Mi verano de hoy es muy distinto por razones obvias, aunque reconozco sus bondades: salimos más, disfrutamos más en familia, hacemos otras actividades, trabajamos algo menos, en general, salvo los negocios esclavos, el bendito campo del que somos punteros en esta tierra y los propios de la época estival.
Ahora bien, el máximo exponente que representa esa cultura popular que adora el verano por encima de las expectativas debidas es la fiesta del pueblo. He recorrido algunas a cuenta de invitaciones y de relaciones cada vez de mayor afinidad, y me han servido para observar -una de las cosas que hago casi sin pensar, es decir, sin que me consuma energía extra-. Así voy sacando conclusiones y vivencias que contar.
En esas fiestas, desde Santa Marta a Pedrosillo El Ralo, pasando por las que me proveerán en este puente cargado de ellas por toda la provincia, desde Cantalpino a La Alberca, voy sacando como principal conclusión que la política municipal es otra cosa, que en los pueblos hay mejores relaciones humanas y que, por destacar solo tres de entre otras muchas, son en estos espacios más chicos, como se dice vulgarmente, donde se preservan mejor las tradiciones. Por partes. Este verano ha venido cargado de política nacional, esa que lo infecta todo, porque, como los objetivos son más ambiciosos y los altavoces más grandes, nos inunda.

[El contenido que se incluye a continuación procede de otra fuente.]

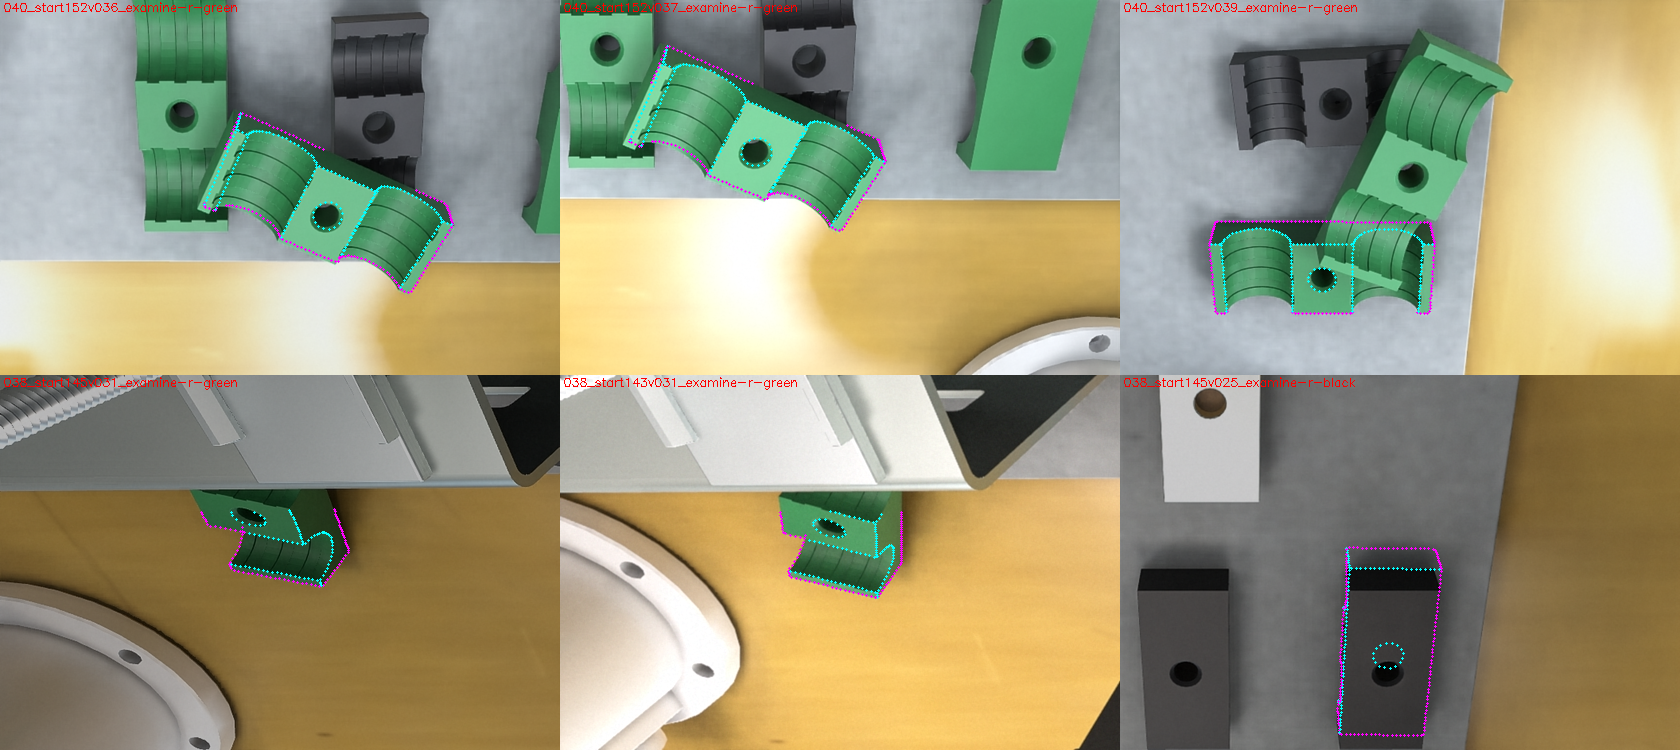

En los municipios, el alcalde es uno más. Se arremanga, montando, recogiendo, sirviendo… lo que haga falta. Dando ejemplo. Y aún más, dialoga con sus conciudadanos, se relaciona con ellos. Ahí quedarían explicados los puntos uno y dos. El de las tradiciones es más sencillo. En los pueblos se cantan las canciones de siempre, se baila el folclore y se visten para la ocasión. Incluso los más jóvenes no desprecian, sin renunciar a su móvil, su rap o su reguetón, el sentir de sus abuelos, ni aquellas cosas que les unen.
Así que el verano ayuda a rebajar la tensión. Hasta la política nos da un respiro ¡Viva el verano! Lo peor es que se acerca el momento en que volverán a subir las vibraciones. He trabajado en ese ámbito y sé lo duro que es romper con la endogamia. Es un bicho que pica fuerte. Ahora bien, no olviden, por favor, los días en que todos fuimos más felices, sin tanta de su presencia.